Note: All capitalized terms used and not defined herein shall have the respective meanings assigned to them in the Prospectus dated April 08, 2023 ("Prospectus") filed with Registrar of Companies, Ahmedabad.

INVESTORS PLEASE NOTE

The details of the allotment made would also be hosted on the website of the Registrar to the issue.

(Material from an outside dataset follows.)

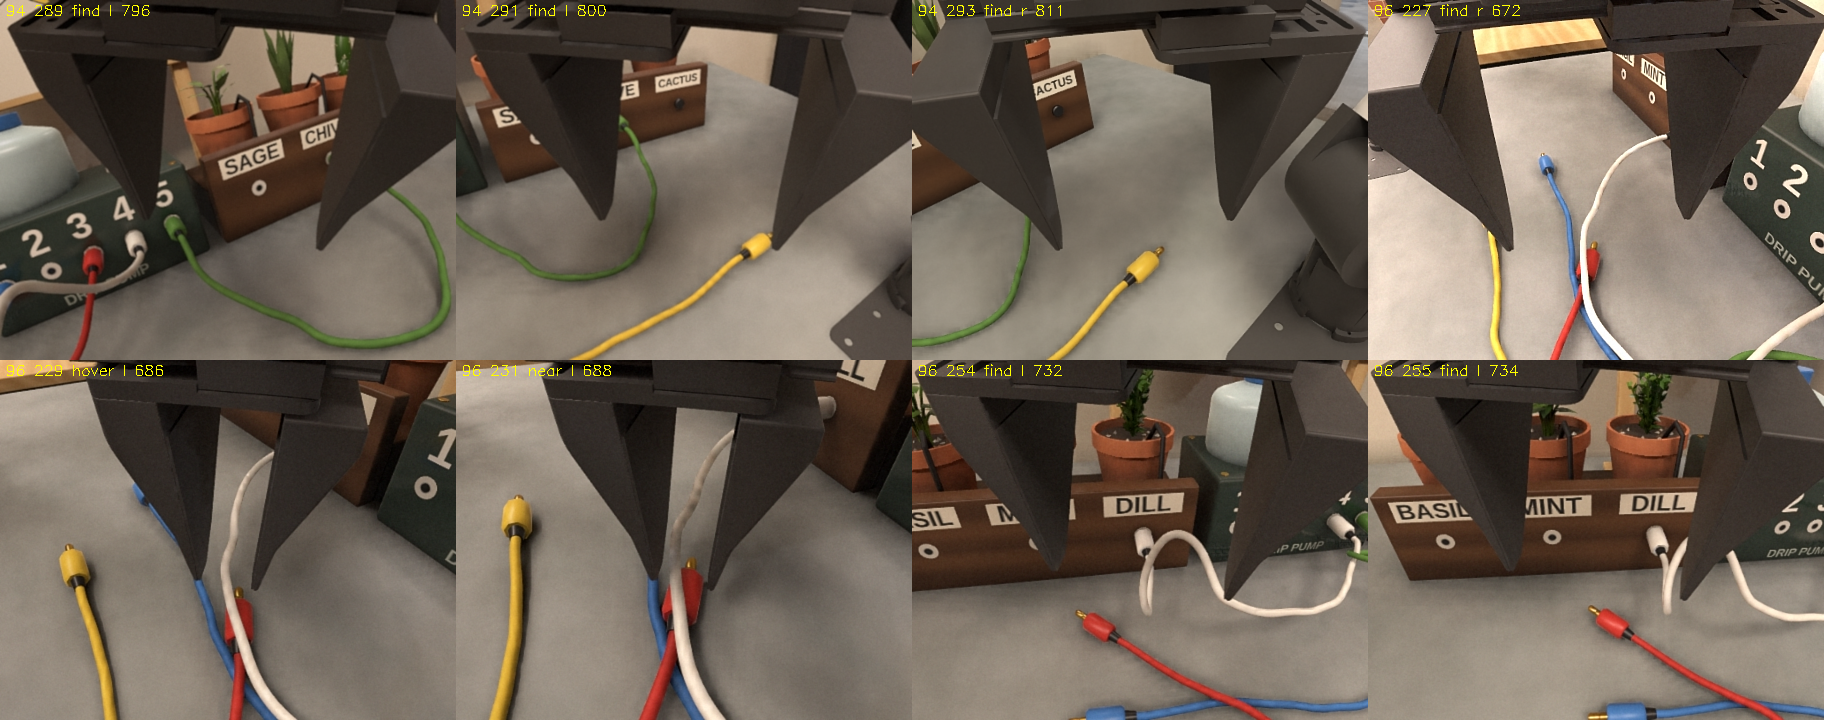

KFIN TECHNOLOGIES LIMITED at www.kfintech.com. All future correspondence in this regard may kindly be addressed to the Registrar to the offer quoting full name of the First/ Sole applicants, serial number of the Bid cum Application Form, number of shares applied for and Bank Branch where the application had been lodged and payment details at the address of the Registrar given below:

KFIN TECHNOLOGIES LIMITED
SEBI Registration Number INR000000221
Address: Selenium Tower-8, Plot 31 & 32, Gachibowli, Financial District, Nanakramguda, Serilingampally,
Hyderabad - 500 032, Telangana, India, Tel. Number: +91 40 6716 2222
Fax: +91 40 2343 1551
Email Id: sotac.ipo@kfintech.com
Investors Grievance Id: einward.ris@kfintech.com
Website: www.kfintech.com
Contact Person: Mr. Murali Krishna
CIN: U72400TG2017PLC117649
For SOTAC PHARMACEUTICALS LIMITED
On behalf of the Board of Directors
Sd/-
Mr. Sharadkumar Dashrathbhai Patel
Dale: April 11, 2023 Chairman and Managing Director
Place: Ahmedabad DIN: 07252252

THE LEVEL OF SUBSCRIPTION SHOULD NOT BE TAKEN TO BE INDICATIVE OF EITHER THE MARKET PRICE OF THE EQUITY SHARES ON LISTING OR THE BUSINESS PROSPECTS OF SOTAC PHARMACEUTICALS LIMITED.

Sotac Pharmaceuticals Limited is proposing, subject to market conditions, public issue of its equity shares and has filed the Prospectus with the Registrar of Companies, Ahmedabad. The Prospectus is available on the website of SEBI at www.sebi.gov.in, the website of the Lead Manager at www.beelinemb.com, website of the NSE at www.nseindia.com and website of Issuer Company at www.sotacpharma.com Investors should note that investment in Equity Shares involves a high degree of risk For details, investors shall refer to and rely on the Prospectus including the section titled "Risk Factors" beginning on page 42 of the Prospectus, which has been filed with ROC. The Equity Shares have not been and will not be registered under the US Securities Act (the "Securities Act") or any state securities law in United States and may not be Issued or sold within the United States or to, or for the account or benefit of, "U.S. persons" (as defined in the Regulation S under the Securities Act), except pursuant to an exemption from, or in a transaction not subject to the registration requirements of the Securities Act of 1933.